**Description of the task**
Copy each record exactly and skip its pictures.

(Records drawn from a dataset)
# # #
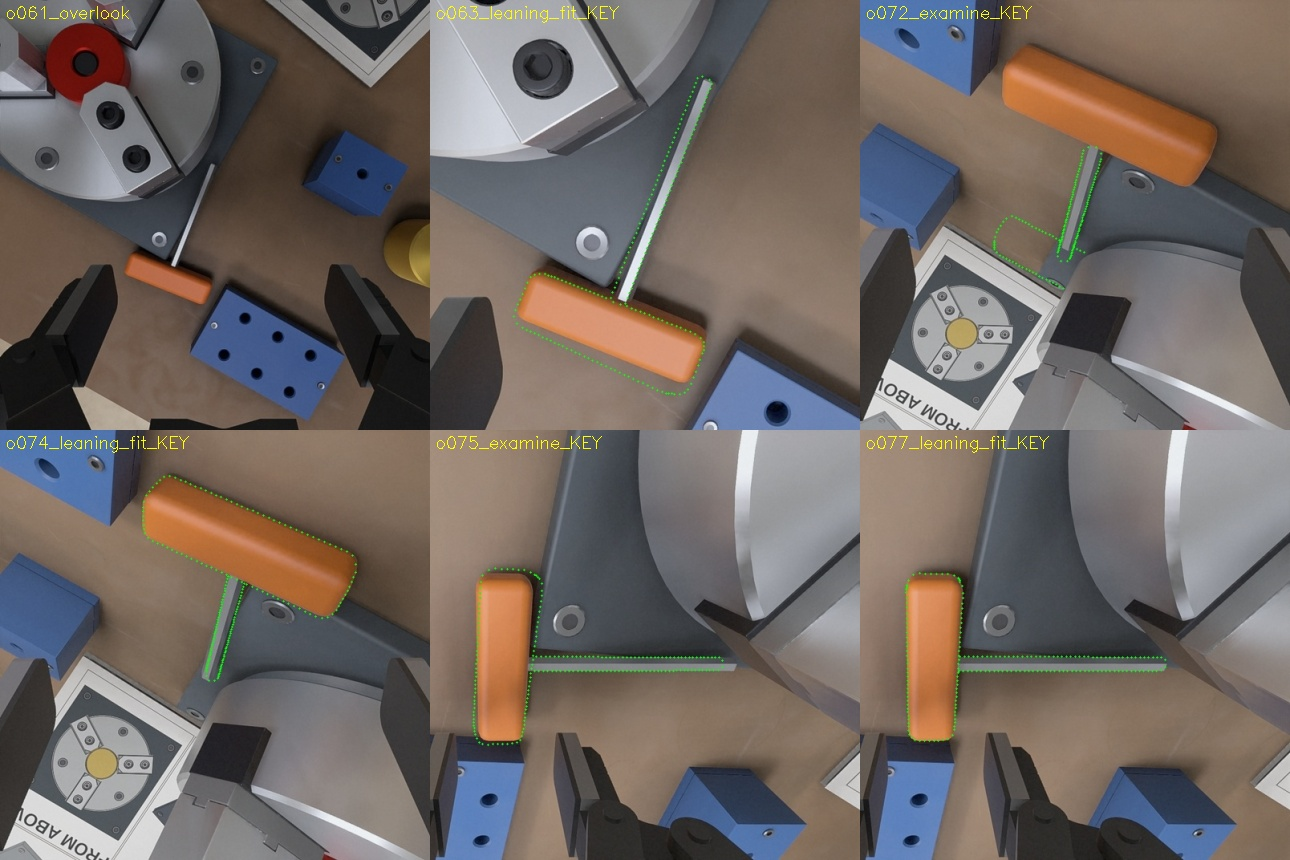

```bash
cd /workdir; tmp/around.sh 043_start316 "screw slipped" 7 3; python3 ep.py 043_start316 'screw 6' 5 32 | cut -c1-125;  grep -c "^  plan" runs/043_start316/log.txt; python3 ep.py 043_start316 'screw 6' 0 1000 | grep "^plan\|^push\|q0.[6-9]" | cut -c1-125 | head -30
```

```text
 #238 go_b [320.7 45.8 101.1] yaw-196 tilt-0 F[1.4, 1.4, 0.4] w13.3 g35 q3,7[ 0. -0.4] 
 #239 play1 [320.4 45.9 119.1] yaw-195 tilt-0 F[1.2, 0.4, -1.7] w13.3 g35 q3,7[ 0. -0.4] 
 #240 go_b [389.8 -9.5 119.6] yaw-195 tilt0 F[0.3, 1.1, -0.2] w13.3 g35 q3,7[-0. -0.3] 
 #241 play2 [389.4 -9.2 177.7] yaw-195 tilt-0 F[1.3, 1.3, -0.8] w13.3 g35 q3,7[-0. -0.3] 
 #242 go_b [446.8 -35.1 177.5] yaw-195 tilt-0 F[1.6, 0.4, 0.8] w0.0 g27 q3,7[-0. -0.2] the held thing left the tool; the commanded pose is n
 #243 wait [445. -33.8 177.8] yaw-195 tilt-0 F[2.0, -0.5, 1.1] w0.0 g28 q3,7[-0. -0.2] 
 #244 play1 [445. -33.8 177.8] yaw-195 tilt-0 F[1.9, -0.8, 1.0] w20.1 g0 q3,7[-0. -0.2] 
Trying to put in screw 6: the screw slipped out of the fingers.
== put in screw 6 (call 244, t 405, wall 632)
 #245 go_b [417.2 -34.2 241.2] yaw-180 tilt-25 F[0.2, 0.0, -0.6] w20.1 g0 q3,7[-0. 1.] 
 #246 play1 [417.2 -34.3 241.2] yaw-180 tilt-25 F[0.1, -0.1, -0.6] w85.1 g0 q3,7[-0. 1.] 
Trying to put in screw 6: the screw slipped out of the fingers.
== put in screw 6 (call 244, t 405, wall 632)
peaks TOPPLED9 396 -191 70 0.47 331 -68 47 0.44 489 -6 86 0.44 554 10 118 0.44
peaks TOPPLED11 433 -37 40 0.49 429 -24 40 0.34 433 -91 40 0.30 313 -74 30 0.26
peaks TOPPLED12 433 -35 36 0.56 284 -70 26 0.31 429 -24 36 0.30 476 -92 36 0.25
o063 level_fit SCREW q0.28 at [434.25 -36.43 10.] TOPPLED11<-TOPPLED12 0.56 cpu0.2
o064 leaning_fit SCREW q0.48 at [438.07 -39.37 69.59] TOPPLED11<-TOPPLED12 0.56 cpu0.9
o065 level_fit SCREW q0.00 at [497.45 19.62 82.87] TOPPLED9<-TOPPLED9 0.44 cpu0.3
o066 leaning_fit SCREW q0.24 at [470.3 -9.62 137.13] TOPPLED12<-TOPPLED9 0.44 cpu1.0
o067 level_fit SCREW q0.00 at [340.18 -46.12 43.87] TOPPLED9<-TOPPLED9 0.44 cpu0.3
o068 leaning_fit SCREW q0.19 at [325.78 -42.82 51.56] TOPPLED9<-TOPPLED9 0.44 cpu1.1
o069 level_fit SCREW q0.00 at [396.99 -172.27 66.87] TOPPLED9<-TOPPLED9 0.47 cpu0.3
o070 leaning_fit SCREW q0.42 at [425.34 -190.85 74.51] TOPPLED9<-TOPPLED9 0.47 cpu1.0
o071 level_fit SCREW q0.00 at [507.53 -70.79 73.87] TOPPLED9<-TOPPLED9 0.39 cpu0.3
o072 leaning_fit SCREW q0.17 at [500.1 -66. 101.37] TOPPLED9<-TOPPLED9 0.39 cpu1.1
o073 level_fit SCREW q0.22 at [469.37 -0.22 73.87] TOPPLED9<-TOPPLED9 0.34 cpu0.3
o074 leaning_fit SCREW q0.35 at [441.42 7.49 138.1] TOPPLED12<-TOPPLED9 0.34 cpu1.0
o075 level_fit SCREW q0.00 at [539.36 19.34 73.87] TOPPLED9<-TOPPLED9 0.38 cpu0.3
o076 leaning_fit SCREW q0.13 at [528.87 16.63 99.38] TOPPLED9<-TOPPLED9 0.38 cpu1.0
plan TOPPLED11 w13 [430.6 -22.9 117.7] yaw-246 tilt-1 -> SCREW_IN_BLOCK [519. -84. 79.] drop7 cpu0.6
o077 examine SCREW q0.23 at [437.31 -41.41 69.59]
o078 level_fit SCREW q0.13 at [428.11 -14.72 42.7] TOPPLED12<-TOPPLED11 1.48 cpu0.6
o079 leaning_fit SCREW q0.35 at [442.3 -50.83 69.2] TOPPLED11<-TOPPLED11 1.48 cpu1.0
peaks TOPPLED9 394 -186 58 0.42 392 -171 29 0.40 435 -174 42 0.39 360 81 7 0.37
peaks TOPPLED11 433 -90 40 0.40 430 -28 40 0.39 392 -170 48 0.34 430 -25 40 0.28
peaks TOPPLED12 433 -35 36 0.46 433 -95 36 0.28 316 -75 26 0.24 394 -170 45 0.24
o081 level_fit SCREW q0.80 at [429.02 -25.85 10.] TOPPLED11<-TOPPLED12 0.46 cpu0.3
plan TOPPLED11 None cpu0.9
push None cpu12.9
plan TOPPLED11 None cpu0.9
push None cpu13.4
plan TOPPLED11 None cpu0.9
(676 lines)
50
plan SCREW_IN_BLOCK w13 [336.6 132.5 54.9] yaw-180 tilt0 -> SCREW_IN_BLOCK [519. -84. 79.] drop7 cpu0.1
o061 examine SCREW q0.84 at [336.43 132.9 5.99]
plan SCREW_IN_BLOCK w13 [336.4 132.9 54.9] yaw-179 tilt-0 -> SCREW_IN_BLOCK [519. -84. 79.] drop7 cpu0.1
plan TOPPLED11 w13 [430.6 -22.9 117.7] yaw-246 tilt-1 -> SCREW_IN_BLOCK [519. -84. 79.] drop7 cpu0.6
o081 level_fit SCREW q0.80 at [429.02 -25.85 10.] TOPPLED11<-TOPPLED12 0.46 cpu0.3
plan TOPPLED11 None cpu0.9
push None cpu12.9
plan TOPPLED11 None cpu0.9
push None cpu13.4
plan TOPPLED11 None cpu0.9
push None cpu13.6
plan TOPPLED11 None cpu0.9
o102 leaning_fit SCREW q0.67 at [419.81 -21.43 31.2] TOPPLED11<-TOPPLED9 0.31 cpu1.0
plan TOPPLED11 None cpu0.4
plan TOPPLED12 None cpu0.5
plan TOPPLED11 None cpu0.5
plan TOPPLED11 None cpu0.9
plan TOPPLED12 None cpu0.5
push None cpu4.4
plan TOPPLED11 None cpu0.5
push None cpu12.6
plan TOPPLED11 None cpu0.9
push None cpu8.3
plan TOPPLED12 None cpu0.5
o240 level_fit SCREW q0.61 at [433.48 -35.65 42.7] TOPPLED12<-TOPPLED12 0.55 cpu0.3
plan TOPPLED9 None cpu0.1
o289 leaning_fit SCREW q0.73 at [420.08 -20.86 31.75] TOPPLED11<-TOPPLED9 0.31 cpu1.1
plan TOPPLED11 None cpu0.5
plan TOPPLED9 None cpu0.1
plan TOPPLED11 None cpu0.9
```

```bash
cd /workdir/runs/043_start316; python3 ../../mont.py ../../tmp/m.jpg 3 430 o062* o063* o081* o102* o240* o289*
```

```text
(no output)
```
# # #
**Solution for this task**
```bash
cd /workdir; tmp/around.sh 043_start316 "screw slipped" 7 3; python3 ep.py 043_start316 'screw 6' 5 32 | cut -c1-125;  grep -c "^  plan" runs/043_start316/log.txt; python3 ep.py 043_start316 'screw 6' 0 1000 | grep "^plan\|^push\|q0.[6-9]" | cut -c1-125 | head -30
```

```text
 #238 go_b [320.7 45.8 101.1] yaw-196 tilt-0 F[1.4, 1.4, 0.4] w13.3 g35 q3,7[ 0. -0.4] 
 #239 play1 [320.4 45.9 119.1] yaw-195 tilt-0 F[1.2, 0.4, -1.7] w13.3 g35 q3,7[ 0. -0.4] 
 #240 go_b [389.8 -9.5 119.6] yaw-195 tilt0 F[0.3, 1.1, -0.2] w13.3 g35 q3,7[-0. -0.3] 
 #241 play2 [389.4 -9.2 177.7] yaw-195 tilt-0 F[1.3, 1.3, -0.8] w13.3 g35 q3,7[-0. -0.3] 
 #242 go_b [446.8 -35.1 177.5] yaw-195 tilt-0 F[1.6, 0.4, 0.8] w0.0 g27 q3,7[-0. -0.2] the held thing left the tool; the commanded pose is n
 #243 wait [445. -33.8 177.8] yaw-195 tilt-0 F[2.0, -0.5, 1.1] w0.0 g28 q3,7[-0. -0.2] 
 #244 play1 [445. -33.8 177.8] yaw-195 tilt-0 F[1.9, -0.8, 1.0] w20.1 g0 q3,7[-0. -0.2] 
Trying to put in screw 6: the screw slipped out of the fingers.
== put in screw 6 (call 244, t 405, wall 632)
 #245 go_b [417.2 -34.2 241.2] yaw-180 tilt-25 F[0.2, 0.0, -0.6] w20.1 g0 q3,7[-0. 1.] 
 #246 play1 [417.2 -34.3 241.2] yaw-180 tilt-25 F[0.1, -0.1, -0.6] w85.1 g0 q3,7[-0. 1.] 
Trying to put in screw 6: the screw slipped out of the fingers.
== put in screw 6 (call 244, t 405, wall 632)
peaks TOPPLED9 396 -191 70 0.47 331 -68 47 0.44 489 -6 86 0.44 554 10 118 0.44
peaks TOPPLED11 433 -37 40 0.49 429 -24 40 0.34 433 -91 40 0.30 313 -74 30 0.26
peaks TOPPLED12 433 -35 36 0.56 284 -70 26 0.31 429 -24 36 0.30 476 -92 36 0.25
o063 level_fit SCREW q0.28 at [434.25 -36.43 10.] TOPPLED11<-TOPPLED12 0.56 cpu0.2
o064 leaning_fit SCREW q0.48 at [438.07 -39.37 69.59] TOPPLED11<-TOPPLED12 0.56 cpu0.9
o065 level_fit SCREW q0.00 at [497.45 19.62 82.87] TOPPLED9<-TOPPLED9 0.44 cpu0.3
o066 leaning_fit SCREW q0.24 at [470.3 -9.62 137.13] TOPPLED12<-TOPPLED9 0.44 cpu1.0
o067 level_fit SCREW q0.00 at [340.18 -46.12 43.87] TOPPLED9<-TOPPLED9 0.44 cpu0.3
o068 leaning_fit SCREW q0.19 at [325.78 -42.82 51.56] TOPPLED9<-TOPPLED9 0.44 cpu1.1
o069 level_fit SCREW q0.00 at [396.99 -172.27 66.87] TOPPLED9<-TOPPLED9 0.47 cpu0.3
o070 leaning_fit SCREW q0.42 at [425.34 -190.85 74.51] TOPPLED9<-TOPPLED9 0.47 cpu1.0
o071 level_fit SCREW q0.00 at [507.53 -70.79 73.87] TOPPLED9<-TOPPLED9 0.39 cpu0.3
o072 leaning_fit SCREW q0.17 at [500.1 -66. 101.37] TOPPLED9<-TOPPLED9 0.39 cpu1.1
o073 level_fit SCREW q0.22 at [469.37 -0.22 73.87] TOPPLED9<-TOPPLED9 0.34 cpu0.3
o074 leaning_fit SCREW q0.35 at [441.42 7.49 138.1] TOPPLED12<-TOPPLED9 0.34 cpu1.0
o075 level_fit SCREW q0.00 at [539.36 19.34 73.87] TOPPLED9<-TOPPLED9 0.38 cpu0.3
o076 leaning_fit SCREW q0.13 at [528.87 16.63 99.38] TOPPLED9<-TOPPLED9 0.38 cpu1.0
plan TOPPLED11 w13 [430.6 -22.9 117.7] yaw-246 tilt-1 -> SCREW_IN_BLOCK [519. -84. 79.] drop7 cpu0.6
o077 examine SCREW q0.23 at [437.31 -41.41 69.59]
o078 level_fit SCREW q0.13 at [428.11 -14.72 42.7] TOPPLED12<-TOPPLED11 1.48 cpu0.6
o079 leaning_fit SCREW q0.35 at [442.3 -50.83 69.2] TOPPLED11<-TOPPLED11 1.48 cpu1.0
peaks TOPPLED9 394 -186 58 0.42 392 -171 29 0.40 435 -174 42 0.39 360 81 7 0.37
peaks TOPPLED11 433 -90 40 0.40 430 -28 40 0.39 392 -170 48 0.34 430 -25 40 0.28
peaks TOPPLED12 433 -35 36 0.46 433 -95 36 0.28 316 -75 26 0.24 394 -170 45 0.24
o081 level_fit SCREW q0.80 at [429.02 -25.85 10.] TOPPLED11<-TOPPLED12 0.46 cpu0.3
plan TOPPLED11 None cpu0.9
push None cpu12.9
plan TOPPLED11 None cpu0.9
push None cpu13.4
plan TOPPLED11 None cpu0.9
(676 lines)
50
plan SCREW_IN_BLOCK w13 [336.6 132.5 54.9] yaw-180 tilt0 -> SCREW_IN_BLOCK [519. -84. 79.] drop7 cpu0.1
o061 examine SCREW q0.84 at [336.43 132.9 5.99]
plan SCREW_IN_BLOCK w13 [336.4 132.9 54.9] yaw-179 tilt-0 -> SCREW_IN_BLOCK [519. -84. 79.] drop7 cpu0.1
plan TOPPLED11 w13 [430.6 -22.9 117.7] yaw-246 tilt-1 -> SCREW_IN_BLOCK [519. -84. 79.] drop7 cpu0.6
o081 level_fit SCREW q0.80 at [429.02 -25.85 10.] TOPPLED11<-TOPPLED12 0.46 cpu0.3
plan TOPPLED11 None cpu0.9
push None cpu12.9
plan TOPPLED11 None cpu0.9
push None cpu13.4
plan TOPPLED11 None cpu0.9
push None cpu13.6
plan TOPPLED11 None cpu0.9
o102 leaning_fit SCREW q0.67 at [419.81 -21.43 31.2] TOPPLED11<-TOPPLED9 0.31 cpu1.0
plan TOPPLED11 None cpu0.4
plan TOPPLED12 None cpu0.5
plan TOPPLED11 None cpu0.5
plan TOPPLED11 None cpu0.9
plan TOPPLED12 None cpu0.5
push None cpu4.4
plan TOPPLED11 None cpu0.5
push None cpu12.6
plan TOPPLED11 None cpu0.9
push None cpu8.3
plan TOPPLED12 None cpu0.5
o240 level_fit SCREW q0.61 at [433.48 -35.65 42.7] TOPPLED12<-TOPPLED12 0.55 cpu0.3
plan TOPPLED9 None cpu0.1
o289 leaning_fit SCREW q0.73 at [420.08 -20.86 31.75] TOPPLED11<-TOPPLED9 0.31 cpu1.1
plan TOPPLED11 None cpu0.5
plan TOPPLED9 None cpu0.1
plan TOPPLED11 None cpu0.9
```

```bash
cd /workdir/runs/043_start316; python3 ../../mont.py ../../tmp/m.jpg 3 430 o062* o063* o081* o102* o240* o289*
```

```text
(no output)
```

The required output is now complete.